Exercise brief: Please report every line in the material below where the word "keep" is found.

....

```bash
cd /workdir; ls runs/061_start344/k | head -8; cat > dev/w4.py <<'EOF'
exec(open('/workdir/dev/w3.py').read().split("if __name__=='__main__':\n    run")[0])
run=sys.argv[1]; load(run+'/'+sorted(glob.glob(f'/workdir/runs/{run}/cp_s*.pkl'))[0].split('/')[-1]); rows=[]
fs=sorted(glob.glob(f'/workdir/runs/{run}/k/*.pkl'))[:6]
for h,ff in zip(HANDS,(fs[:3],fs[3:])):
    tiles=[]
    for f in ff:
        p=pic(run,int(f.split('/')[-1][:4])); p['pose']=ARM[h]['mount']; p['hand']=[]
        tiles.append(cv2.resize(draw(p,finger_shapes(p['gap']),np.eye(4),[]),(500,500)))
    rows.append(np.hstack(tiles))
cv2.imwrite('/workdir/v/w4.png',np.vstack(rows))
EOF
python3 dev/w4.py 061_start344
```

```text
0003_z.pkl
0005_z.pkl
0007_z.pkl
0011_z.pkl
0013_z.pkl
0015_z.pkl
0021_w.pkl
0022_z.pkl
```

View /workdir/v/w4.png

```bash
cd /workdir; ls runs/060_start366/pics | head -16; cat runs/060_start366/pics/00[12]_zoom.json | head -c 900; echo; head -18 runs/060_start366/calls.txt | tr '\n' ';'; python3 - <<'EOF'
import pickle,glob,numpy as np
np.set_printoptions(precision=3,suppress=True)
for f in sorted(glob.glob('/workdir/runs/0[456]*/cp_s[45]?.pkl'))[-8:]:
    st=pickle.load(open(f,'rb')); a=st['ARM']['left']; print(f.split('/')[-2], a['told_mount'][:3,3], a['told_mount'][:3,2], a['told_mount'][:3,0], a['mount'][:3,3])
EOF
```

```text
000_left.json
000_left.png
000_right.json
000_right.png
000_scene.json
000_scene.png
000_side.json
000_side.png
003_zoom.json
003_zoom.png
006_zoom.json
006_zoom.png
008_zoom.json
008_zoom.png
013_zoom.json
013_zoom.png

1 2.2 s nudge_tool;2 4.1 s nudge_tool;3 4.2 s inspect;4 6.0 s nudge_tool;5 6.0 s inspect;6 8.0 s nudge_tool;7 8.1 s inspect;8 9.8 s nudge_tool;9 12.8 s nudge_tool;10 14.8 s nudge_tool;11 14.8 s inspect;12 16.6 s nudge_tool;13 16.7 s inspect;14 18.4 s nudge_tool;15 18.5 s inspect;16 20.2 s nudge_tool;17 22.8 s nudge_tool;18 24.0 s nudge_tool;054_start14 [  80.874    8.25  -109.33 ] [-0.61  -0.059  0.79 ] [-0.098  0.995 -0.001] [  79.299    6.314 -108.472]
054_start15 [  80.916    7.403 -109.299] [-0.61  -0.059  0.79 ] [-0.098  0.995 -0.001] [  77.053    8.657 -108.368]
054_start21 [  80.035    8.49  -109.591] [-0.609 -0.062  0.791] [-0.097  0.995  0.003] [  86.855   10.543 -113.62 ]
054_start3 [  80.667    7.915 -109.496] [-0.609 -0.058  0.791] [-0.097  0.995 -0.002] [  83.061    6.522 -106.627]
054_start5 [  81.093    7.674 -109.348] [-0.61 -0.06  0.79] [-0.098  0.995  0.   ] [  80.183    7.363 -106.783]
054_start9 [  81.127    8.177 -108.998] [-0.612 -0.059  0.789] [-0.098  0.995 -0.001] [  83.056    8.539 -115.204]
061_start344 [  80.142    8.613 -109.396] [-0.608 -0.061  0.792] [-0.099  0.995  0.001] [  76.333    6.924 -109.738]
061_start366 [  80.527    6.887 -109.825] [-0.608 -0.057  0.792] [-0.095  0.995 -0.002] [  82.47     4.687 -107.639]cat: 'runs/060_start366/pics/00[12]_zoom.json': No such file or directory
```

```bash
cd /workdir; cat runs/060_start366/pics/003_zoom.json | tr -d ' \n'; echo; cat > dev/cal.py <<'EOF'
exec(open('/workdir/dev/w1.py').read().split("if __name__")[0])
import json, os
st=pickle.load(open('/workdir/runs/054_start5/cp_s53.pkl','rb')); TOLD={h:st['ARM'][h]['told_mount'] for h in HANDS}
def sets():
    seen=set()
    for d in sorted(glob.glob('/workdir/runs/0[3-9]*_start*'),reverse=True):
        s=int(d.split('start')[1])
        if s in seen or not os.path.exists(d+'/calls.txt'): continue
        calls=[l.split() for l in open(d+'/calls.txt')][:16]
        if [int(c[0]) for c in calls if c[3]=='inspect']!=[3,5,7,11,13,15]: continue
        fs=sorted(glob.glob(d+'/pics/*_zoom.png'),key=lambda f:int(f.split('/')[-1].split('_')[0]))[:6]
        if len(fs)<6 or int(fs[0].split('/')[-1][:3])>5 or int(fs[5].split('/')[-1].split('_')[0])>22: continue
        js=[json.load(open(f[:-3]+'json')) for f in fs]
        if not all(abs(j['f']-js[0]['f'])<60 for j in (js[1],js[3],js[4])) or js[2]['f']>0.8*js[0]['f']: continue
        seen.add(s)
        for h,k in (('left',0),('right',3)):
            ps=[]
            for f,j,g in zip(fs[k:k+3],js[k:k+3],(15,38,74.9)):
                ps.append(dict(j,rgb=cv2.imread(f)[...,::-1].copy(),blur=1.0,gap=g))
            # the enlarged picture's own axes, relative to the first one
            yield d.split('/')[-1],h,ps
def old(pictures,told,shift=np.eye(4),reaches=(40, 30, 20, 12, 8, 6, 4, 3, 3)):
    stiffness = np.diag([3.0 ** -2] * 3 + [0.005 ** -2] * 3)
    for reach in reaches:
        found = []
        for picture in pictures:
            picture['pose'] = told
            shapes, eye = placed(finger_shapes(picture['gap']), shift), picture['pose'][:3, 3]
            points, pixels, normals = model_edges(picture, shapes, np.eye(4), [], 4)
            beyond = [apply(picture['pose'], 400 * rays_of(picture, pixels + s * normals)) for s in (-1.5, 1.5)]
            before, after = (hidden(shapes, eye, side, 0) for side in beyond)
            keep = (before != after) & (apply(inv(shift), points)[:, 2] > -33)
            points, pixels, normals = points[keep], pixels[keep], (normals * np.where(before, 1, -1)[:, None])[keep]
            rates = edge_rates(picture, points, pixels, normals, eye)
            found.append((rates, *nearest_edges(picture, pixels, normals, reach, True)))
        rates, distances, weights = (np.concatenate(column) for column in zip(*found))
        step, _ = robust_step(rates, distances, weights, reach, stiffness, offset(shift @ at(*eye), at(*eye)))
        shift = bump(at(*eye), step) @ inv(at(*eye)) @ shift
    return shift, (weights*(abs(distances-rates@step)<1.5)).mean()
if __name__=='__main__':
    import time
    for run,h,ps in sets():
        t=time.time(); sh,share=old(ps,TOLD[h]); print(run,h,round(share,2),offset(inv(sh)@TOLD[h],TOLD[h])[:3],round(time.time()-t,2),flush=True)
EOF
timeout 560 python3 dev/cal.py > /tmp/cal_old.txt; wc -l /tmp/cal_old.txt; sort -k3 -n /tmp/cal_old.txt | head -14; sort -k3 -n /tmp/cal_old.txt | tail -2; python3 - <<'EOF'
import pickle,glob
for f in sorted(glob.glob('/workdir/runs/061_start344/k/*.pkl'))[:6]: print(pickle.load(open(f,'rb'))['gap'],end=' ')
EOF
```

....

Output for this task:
            keep = (before != after) & (apply(inv(shift), points)[:, 2] > -33)
            points, pixels, normals = points[keep], pixels[keep], (normals * np.where(before, 1, -1)[:, None])[keep]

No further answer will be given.